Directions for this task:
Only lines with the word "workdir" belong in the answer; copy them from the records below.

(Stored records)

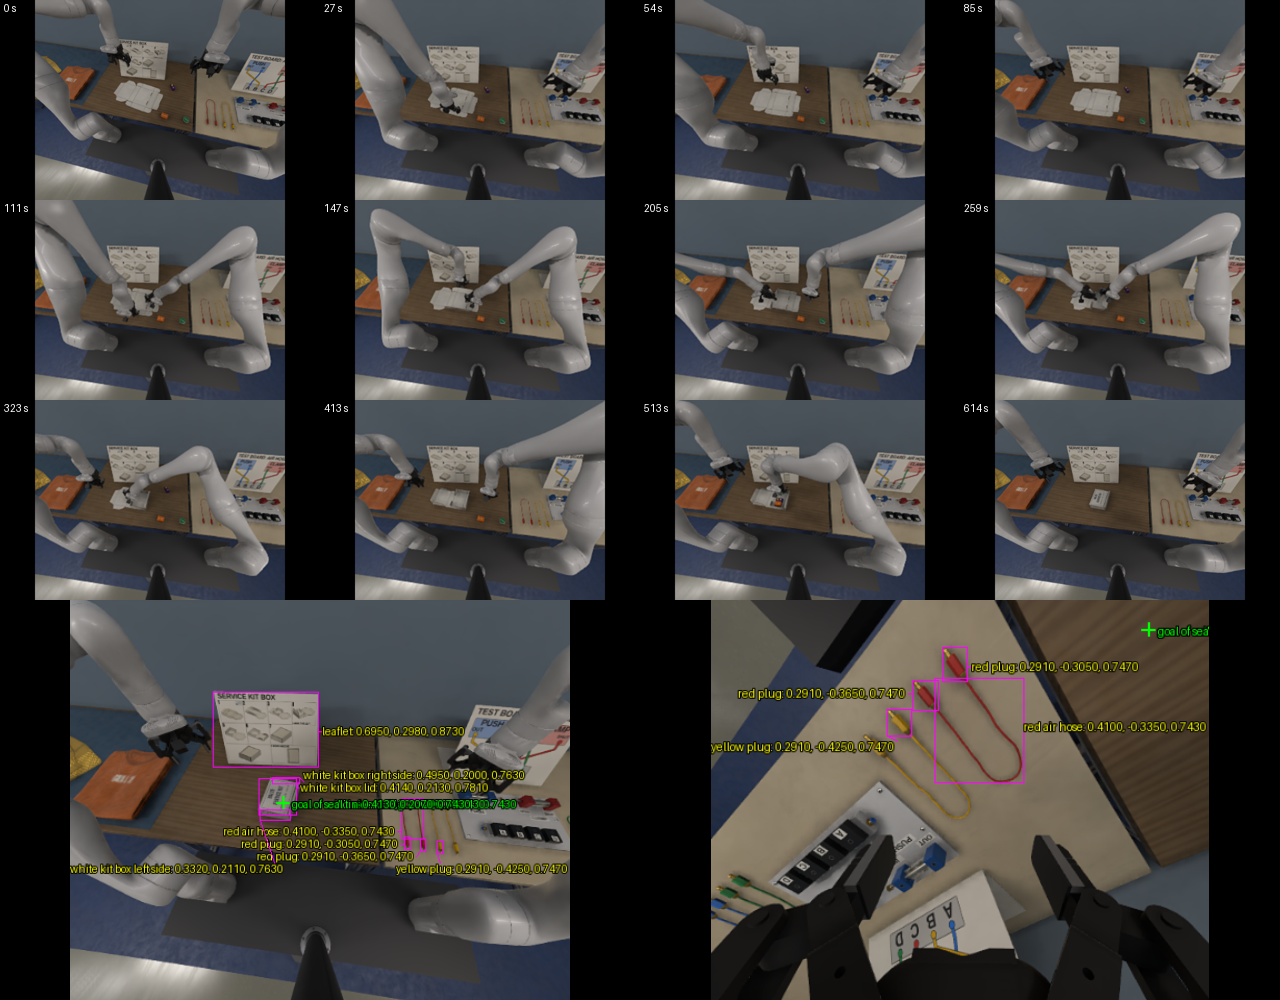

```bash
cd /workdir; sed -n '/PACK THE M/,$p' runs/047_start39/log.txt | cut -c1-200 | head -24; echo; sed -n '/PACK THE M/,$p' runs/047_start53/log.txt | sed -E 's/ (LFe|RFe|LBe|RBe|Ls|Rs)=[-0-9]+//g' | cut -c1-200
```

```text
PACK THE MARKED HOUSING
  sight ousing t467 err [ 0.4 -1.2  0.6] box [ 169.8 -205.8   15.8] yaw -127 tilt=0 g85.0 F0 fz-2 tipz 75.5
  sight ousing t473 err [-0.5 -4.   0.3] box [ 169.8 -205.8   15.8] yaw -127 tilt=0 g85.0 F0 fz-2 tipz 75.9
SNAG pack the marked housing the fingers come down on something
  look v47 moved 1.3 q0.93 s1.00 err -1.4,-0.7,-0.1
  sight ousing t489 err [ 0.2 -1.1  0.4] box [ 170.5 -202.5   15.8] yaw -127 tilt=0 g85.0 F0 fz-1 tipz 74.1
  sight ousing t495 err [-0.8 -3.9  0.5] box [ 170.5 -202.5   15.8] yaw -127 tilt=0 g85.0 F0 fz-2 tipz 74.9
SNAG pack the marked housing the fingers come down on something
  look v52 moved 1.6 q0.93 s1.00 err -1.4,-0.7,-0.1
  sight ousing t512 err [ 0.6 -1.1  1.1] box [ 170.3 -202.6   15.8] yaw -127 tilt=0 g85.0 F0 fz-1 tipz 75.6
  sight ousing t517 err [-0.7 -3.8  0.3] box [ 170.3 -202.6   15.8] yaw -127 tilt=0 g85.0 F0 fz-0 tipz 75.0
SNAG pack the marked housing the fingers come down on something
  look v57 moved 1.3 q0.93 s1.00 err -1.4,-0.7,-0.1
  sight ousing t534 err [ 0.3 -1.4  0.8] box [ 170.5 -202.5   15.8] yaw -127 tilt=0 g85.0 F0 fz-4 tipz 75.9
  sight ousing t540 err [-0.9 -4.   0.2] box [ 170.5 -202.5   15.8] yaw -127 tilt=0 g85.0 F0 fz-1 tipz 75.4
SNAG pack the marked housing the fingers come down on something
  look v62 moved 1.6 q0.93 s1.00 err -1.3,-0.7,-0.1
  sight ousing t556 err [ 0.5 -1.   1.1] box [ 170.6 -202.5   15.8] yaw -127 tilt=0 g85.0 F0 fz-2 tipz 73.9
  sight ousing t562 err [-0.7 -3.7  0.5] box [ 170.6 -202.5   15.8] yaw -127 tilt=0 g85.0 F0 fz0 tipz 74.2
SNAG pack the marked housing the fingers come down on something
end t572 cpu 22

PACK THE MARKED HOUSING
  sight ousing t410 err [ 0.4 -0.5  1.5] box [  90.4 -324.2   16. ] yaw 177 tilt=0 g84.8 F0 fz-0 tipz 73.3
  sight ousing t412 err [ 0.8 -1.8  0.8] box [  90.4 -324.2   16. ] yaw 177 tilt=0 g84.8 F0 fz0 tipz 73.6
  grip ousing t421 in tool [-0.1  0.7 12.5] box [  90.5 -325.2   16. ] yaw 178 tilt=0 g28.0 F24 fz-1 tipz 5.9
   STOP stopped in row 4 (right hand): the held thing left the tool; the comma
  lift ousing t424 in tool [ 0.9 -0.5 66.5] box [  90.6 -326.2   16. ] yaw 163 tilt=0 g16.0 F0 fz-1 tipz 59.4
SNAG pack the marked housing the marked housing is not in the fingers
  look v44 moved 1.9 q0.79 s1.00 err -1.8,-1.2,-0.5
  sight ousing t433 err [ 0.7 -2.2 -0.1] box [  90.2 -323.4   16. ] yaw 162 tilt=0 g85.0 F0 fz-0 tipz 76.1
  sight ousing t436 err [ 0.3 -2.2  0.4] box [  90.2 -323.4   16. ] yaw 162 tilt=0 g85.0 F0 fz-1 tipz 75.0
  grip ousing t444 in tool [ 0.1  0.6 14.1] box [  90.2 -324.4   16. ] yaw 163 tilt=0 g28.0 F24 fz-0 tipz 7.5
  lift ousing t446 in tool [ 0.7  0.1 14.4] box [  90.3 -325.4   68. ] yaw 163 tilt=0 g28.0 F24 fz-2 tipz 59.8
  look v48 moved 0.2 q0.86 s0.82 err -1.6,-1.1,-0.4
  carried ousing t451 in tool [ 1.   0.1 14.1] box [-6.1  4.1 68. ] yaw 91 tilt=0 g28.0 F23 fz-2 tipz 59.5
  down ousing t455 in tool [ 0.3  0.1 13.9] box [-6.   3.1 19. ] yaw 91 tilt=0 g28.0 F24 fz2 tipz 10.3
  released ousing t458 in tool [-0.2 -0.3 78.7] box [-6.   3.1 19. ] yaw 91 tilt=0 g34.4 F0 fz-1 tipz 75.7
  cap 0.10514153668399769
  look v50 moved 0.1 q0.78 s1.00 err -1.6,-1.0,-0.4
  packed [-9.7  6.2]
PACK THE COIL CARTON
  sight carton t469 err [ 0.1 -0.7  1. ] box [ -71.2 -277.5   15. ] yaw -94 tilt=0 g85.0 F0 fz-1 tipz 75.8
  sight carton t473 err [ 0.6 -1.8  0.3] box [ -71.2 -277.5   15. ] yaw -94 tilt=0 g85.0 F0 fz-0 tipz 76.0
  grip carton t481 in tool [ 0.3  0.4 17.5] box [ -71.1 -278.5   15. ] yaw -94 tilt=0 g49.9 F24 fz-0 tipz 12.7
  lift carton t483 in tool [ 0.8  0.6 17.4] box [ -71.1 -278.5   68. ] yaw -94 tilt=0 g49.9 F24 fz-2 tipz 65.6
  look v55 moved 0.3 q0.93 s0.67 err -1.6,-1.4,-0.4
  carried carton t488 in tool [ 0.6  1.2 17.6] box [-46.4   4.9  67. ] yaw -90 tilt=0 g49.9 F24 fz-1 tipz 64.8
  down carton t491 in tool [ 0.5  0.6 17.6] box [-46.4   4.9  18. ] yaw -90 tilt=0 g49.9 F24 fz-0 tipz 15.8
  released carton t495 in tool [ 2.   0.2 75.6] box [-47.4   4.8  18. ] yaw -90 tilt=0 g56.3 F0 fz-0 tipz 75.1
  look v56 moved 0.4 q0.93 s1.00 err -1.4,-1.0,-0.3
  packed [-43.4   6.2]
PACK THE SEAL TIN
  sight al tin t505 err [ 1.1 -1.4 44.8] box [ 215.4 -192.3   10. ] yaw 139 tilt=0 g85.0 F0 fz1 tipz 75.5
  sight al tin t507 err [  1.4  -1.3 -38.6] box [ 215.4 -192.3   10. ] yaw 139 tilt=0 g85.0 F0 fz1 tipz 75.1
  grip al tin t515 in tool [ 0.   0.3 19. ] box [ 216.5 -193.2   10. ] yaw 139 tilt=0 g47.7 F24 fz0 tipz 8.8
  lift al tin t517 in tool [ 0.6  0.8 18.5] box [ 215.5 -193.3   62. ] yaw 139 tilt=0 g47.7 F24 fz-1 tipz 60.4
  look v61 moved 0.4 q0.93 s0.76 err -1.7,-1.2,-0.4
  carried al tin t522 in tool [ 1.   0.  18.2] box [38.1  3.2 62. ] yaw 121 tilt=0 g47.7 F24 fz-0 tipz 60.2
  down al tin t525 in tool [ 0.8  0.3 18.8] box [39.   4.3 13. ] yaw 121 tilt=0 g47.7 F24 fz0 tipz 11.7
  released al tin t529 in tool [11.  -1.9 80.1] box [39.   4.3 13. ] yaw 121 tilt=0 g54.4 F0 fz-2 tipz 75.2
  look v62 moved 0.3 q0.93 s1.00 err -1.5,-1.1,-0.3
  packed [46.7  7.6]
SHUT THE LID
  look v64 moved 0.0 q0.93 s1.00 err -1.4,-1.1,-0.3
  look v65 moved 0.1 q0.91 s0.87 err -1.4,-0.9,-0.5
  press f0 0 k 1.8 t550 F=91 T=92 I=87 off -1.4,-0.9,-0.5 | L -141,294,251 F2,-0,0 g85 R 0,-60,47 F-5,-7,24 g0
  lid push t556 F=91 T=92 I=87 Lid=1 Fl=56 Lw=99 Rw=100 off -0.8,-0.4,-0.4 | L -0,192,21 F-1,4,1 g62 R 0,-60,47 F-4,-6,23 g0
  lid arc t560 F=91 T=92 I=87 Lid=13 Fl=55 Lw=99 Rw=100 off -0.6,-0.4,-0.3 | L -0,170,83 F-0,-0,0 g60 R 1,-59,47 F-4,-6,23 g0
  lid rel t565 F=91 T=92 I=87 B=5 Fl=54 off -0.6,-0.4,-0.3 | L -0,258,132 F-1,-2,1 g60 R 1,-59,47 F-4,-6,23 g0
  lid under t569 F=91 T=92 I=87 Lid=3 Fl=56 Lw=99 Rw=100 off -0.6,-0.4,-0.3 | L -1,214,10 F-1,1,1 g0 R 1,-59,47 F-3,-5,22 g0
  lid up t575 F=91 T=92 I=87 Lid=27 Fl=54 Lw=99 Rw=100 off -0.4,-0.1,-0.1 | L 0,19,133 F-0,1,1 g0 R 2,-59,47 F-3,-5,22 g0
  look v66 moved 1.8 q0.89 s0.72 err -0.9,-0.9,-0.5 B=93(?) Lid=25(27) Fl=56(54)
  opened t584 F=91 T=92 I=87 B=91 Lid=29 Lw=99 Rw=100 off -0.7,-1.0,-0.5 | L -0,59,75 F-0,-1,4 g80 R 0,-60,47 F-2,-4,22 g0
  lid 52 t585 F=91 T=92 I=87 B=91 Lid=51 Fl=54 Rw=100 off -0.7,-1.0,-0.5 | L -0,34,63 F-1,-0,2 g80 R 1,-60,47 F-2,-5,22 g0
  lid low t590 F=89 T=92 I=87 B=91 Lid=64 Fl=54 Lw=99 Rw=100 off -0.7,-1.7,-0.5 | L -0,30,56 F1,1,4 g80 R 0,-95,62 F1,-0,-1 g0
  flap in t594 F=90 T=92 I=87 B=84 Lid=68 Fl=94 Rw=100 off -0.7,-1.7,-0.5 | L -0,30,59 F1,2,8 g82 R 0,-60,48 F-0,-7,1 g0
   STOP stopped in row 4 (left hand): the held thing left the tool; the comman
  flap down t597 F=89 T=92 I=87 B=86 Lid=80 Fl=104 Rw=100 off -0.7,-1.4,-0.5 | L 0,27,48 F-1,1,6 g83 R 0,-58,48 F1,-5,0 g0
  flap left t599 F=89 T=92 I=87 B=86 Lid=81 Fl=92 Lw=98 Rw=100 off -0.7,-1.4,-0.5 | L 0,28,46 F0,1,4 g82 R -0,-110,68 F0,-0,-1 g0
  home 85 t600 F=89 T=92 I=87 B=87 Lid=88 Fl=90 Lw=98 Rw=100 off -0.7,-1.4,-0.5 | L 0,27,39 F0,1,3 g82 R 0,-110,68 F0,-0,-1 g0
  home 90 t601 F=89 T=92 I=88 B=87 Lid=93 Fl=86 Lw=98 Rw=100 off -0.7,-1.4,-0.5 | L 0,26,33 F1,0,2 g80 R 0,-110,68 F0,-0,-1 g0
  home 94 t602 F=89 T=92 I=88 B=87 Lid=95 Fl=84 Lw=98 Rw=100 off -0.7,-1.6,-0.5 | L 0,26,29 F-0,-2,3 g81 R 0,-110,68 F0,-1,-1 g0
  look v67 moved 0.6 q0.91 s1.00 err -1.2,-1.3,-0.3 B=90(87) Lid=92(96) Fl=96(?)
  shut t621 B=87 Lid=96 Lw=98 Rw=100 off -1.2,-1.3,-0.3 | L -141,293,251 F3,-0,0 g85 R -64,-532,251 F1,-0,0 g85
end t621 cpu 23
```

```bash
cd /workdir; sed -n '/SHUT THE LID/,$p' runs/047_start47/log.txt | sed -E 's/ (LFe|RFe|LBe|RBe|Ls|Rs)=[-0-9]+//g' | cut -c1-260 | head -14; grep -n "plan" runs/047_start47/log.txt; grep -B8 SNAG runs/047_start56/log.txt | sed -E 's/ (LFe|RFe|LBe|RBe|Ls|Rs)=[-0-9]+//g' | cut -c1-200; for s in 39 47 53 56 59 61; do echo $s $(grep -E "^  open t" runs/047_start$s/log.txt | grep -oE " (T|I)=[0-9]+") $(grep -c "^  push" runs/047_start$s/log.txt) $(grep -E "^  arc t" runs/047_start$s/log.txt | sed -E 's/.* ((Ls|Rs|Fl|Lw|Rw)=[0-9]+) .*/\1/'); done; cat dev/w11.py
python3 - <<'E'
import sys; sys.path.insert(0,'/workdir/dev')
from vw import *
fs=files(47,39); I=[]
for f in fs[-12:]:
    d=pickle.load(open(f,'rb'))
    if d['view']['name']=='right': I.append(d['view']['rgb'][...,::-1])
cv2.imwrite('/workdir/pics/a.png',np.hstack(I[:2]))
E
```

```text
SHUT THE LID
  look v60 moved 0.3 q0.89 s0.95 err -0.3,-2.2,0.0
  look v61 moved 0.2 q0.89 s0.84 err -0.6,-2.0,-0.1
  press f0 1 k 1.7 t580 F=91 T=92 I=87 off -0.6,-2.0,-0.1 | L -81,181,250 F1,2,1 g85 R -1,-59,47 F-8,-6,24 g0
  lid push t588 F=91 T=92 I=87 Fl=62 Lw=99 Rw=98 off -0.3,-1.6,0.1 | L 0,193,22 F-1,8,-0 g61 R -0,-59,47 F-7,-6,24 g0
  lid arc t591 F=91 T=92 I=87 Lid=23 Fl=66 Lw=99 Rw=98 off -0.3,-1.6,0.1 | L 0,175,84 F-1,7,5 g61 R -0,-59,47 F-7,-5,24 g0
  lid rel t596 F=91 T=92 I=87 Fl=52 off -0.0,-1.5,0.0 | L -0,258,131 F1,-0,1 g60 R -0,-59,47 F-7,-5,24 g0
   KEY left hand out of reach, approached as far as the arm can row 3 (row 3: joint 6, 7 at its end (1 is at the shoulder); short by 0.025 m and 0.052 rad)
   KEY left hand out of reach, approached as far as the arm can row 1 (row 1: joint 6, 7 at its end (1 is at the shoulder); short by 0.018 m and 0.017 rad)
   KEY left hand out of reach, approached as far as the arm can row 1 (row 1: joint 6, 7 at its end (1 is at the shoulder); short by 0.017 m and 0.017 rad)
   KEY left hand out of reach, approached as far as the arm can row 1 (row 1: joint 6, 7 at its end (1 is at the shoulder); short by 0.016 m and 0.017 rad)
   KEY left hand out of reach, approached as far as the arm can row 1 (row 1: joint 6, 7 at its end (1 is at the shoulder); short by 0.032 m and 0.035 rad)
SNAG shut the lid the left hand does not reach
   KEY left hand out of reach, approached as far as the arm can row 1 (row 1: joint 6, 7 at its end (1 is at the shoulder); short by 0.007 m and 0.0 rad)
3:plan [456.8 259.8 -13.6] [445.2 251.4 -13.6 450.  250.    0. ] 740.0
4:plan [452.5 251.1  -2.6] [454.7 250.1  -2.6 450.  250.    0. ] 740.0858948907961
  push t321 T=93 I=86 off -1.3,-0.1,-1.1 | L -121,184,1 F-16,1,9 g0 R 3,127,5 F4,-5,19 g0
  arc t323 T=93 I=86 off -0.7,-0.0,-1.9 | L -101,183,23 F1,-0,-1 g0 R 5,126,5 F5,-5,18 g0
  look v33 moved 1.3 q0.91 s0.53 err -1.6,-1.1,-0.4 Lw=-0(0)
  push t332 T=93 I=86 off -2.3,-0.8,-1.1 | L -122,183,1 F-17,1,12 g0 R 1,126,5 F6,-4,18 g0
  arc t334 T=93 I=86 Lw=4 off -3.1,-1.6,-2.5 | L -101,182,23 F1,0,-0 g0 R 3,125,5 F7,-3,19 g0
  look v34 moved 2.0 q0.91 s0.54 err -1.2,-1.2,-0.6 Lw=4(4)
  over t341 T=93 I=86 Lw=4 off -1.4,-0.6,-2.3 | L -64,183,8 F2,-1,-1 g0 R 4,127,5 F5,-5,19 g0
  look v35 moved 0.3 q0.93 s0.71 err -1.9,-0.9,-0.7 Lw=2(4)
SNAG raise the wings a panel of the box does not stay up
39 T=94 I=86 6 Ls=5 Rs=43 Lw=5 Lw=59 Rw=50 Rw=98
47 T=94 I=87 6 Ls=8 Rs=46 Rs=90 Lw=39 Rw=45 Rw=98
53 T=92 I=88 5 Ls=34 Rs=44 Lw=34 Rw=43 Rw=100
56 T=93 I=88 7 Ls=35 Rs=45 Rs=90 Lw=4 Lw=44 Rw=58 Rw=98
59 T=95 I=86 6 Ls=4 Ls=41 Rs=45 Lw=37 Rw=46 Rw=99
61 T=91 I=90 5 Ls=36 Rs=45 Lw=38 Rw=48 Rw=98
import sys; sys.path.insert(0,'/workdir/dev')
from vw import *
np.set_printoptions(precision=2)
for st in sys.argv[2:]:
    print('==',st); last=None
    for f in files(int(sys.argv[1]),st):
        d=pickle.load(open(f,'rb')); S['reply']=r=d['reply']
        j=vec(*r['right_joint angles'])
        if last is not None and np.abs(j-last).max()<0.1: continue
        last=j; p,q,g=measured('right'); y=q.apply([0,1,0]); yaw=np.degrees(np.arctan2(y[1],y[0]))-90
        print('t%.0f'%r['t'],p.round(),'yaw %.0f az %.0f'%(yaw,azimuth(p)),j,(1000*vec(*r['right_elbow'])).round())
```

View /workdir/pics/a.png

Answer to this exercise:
cd /workdir; sed -n '/PACK THE M/,$p' runs/047_start39/log.txt | cut -c1-200 | head -24; echo; sed -n '/PACK THE M/,$p' runs/047_start53/log.txt | sed -E 's/ (LFe|RFe|LBe|RBe|Ls|Rs)=[-0-9]+//g' | cut -c1-200
cd /workdir; sed -n '/SHUT THE LID/,$p' runs/047_start47/log.txt | sed -E 's/ (LFe|RFe|LBe|RBe|Ls|Rs)=[-0-9]+//g' | cut -c1-260 | head -14; grep -n "plan" runs/047_start47/log.txt; grep -B8 SNAG runs/047_start56/log.txt | sed -E 's/ (LFe|RFe|LBe|RBe|Ls|Rs)=[-0-9]+//g' | cut -c1-200; for s in 39 47 53 56 59 61; do echo $s $(grep -E "^  open t" runs/047_start$s/log.txt | grep -oE " (T|I)=[0-9]+") $(grep -c "^  push" runs/047_start$s/log.txt) $(grep -E "^  arc t" runs/047_start$s/log.txt | sed -E 's/.* ((Ls|Rs|Fl|Lw|Rw)=[0-9]+) .*/\1/'); done; cat dev/w11.py
import sys; sys.path.insert(0,'/workdir/dev')
cv2.imwrite('/workdir/pics/a.png',np.hstack(I[:2]))
import sys; sys.path.insert(0,'/workdir/dev')
View /workdir/pics/a.png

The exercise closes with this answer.